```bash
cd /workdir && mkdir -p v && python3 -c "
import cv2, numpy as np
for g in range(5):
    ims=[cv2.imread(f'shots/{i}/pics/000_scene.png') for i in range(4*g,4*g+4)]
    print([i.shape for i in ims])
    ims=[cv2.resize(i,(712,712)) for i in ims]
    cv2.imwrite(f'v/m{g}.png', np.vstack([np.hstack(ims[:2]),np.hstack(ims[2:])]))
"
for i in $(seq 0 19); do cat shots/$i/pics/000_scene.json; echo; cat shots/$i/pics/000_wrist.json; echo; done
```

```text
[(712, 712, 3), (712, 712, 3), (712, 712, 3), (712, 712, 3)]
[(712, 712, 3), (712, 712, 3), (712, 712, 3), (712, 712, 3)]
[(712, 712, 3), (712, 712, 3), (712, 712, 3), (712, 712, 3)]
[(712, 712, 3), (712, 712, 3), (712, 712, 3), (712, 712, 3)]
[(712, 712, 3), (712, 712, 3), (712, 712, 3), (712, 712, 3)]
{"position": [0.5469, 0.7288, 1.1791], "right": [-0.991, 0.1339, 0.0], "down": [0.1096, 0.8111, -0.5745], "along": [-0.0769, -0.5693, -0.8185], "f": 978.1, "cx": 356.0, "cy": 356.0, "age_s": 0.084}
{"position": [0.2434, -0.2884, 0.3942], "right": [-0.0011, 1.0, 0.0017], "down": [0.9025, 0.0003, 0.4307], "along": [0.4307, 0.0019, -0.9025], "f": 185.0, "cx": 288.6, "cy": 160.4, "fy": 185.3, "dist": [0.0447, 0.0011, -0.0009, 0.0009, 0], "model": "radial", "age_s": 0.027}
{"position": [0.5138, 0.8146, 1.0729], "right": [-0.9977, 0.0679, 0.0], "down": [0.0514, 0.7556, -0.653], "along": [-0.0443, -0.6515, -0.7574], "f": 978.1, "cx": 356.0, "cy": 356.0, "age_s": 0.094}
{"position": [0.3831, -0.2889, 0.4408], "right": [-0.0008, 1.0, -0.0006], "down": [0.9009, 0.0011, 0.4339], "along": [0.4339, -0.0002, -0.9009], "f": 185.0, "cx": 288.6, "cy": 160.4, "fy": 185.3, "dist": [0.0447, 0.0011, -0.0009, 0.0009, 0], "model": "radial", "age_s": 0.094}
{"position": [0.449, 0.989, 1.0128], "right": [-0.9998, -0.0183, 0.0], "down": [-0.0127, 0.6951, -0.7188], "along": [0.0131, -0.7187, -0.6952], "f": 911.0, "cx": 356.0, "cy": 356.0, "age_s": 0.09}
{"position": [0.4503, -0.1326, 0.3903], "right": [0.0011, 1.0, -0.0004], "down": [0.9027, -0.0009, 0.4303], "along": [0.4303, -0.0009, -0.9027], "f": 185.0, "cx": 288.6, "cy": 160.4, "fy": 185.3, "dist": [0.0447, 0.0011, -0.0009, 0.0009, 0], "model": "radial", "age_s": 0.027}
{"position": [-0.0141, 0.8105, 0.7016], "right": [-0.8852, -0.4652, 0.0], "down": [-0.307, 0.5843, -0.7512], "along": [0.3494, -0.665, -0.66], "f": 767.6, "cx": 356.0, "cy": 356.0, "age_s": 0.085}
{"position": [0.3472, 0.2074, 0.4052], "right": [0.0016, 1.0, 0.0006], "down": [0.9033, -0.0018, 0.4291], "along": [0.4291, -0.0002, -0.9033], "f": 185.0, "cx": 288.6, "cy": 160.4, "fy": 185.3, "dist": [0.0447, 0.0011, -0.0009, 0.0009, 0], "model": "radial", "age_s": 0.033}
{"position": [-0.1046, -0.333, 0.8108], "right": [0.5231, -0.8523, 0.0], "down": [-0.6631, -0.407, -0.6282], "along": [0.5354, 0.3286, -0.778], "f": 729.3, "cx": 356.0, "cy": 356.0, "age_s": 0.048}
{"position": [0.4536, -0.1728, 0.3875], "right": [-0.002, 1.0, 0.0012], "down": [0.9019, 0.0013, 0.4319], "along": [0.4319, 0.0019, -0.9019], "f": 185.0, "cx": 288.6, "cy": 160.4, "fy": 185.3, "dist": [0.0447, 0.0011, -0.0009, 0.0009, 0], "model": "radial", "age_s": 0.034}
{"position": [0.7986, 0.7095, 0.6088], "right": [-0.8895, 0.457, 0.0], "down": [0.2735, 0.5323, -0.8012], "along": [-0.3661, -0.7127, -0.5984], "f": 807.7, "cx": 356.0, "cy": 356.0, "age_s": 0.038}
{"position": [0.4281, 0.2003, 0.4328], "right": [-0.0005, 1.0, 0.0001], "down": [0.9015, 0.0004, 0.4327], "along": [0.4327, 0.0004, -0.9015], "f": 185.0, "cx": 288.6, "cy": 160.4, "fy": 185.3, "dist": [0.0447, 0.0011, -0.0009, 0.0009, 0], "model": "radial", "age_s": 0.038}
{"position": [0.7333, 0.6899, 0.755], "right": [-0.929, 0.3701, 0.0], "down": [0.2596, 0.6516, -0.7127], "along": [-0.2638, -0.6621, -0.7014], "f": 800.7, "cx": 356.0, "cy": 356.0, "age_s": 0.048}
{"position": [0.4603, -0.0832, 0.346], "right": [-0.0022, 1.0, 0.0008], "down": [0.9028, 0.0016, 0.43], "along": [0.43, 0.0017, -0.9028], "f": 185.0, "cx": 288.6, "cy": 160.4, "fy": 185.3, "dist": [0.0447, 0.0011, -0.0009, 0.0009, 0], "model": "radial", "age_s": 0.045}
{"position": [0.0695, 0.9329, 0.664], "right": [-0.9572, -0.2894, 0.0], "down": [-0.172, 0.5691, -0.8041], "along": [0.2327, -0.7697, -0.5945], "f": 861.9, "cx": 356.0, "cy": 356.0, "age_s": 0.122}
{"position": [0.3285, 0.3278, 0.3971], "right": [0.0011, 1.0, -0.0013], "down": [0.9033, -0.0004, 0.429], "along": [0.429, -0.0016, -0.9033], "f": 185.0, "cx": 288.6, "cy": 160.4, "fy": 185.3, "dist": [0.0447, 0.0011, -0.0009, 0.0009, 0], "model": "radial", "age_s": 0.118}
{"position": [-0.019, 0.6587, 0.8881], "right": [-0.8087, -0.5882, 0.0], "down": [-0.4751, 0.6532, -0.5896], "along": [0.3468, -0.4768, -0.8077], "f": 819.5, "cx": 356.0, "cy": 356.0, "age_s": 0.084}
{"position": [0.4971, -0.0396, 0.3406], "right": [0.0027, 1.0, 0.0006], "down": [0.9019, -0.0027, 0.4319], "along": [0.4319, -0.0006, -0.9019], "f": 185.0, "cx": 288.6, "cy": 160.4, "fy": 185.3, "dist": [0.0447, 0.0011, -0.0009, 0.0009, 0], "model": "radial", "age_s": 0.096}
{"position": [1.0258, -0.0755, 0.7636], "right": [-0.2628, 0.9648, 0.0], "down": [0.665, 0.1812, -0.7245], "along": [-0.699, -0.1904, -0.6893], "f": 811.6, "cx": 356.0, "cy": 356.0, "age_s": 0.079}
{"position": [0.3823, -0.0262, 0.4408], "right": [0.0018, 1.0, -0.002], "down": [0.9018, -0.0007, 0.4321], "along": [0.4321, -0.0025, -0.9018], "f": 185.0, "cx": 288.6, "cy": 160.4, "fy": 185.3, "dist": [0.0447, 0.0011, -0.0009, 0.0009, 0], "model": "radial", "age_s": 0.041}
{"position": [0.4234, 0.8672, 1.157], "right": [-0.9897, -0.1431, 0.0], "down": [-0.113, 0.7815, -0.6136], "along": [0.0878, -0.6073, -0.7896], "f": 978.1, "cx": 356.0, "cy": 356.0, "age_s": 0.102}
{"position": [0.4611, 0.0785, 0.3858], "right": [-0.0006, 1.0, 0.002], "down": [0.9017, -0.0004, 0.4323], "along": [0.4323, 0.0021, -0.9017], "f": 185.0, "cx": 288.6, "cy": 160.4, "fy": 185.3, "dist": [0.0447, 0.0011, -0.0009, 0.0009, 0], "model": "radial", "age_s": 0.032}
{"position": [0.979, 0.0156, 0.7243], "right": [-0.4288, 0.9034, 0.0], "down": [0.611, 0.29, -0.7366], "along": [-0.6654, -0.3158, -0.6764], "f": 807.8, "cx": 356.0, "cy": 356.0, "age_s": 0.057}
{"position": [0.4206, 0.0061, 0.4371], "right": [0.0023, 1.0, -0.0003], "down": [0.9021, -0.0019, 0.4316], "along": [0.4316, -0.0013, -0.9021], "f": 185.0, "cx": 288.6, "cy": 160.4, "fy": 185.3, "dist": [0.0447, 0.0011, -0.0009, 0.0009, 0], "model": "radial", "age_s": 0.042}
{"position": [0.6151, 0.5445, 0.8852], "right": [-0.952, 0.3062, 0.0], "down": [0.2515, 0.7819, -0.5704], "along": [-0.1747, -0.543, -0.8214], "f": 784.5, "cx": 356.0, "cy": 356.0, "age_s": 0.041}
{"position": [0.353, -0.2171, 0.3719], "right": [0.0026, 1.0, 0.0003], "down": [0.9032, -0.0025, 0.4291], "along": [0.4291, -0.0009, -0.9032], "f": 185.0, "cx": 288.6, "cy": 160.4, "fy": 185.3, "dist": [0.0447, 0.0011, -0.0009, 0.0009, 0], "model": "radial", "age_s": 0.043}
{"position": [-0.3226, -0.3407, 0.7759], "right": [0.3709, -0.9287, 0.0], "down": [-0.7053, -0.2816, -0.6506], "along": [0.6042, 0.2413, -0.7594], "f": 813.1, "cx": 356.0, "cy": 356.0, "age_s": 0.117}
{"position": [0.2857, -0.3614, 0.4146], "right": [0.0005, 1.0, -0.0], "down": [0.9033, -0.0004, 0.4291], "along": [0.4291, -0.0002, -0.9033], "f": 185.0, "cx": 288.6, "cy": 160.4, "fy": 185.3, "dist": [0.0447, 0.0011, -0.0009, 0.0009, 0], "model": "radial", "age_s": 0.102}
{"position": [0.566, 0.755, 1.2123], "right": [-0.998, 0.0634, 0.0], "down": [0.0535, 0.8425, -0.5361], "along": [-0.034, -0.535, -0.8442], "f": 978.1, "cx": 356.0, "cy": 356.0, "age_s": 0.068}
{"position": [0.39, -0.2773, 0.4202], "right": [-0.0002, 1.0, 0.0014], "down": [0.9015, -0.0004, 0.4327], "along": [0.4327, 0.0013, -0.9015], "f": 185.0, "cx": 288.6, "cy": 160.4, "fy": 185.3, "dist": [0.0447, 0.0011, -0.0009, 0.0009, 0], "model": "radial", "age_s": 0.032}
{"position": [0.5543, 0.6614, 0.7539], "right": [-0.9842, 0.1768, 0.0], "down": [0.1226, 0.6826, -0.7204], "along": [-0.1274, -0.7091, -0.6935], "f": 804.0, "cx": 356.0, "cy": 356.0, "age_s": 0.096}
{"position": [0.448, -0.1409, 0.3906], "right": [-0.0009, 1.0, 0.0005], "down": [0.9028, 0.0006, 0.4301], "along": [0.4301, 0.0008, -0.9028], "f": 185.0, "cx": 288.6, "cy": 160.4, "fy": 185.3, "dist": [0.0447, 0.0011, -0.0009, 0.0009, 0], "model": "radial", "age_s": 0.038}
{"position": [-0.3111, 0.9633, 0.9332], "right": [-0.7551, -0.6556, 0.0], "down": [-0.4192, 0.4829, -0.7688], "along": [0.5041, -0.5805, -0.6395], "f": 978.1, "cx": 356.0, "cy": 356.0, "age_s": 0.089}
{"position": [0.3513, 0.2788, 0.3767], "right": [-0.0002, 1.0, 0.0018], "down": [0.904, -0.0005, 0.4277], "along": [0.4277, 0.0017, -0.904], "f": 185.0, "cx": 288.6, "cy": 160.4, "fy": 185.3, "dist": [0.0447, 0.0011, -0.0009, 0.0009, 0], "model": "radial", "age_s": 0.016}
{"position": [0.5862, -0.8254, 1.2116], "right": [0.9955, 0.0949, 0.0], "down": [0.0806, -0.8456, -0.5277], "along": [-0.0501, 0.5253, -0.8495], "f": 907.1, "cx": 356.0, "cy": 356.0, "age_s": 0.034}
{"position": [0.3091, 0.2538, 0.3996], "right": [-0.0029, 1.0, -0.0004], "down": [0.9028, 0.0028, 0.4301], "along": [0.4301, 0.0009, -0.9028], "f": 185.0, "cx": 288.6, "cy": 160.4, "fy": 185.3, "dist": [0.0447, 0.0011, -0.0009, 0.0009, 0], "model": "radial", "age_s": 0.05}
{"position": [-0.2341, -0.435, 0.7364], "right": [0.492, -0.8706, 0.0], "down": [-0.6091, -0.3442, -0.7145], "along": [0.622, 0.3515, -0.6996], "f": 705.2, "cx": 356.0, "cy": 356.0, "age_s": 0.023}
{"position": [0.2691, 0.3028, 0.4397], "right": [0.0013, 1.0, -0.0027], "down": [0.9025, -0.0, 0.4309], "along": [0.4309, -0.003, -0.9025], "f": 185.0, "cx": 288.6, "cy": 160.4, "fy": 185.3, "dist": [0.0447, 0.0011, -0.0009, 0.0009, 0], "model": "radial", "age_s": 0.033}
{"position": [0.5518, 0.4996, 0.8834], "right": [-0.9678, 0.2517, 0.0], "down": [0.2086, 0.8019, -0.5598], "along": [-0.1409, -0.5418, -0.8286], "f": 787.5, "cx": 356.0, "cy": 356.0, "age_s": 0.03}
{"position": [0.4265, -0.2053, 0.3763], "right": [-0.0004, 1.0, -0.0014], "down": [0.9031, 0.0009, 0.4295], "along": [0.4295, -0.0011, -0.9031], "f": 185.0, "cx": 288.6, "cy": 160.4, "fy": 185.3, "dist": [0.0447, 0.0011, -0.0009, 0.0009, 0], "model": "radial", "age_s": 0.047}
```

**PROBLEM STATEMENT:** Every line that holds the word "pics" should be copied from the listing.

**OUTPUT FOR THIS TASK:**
    ims=[cv2.imread(f'shots/{i}/pics/000_scene.png') for i in range(4*g,4*g+4)]
for i in $(seq 0 19); do cat shots/$i/pics/000_scene.json; echo; cat shots/$i/pics/000_wrist.json; echo; done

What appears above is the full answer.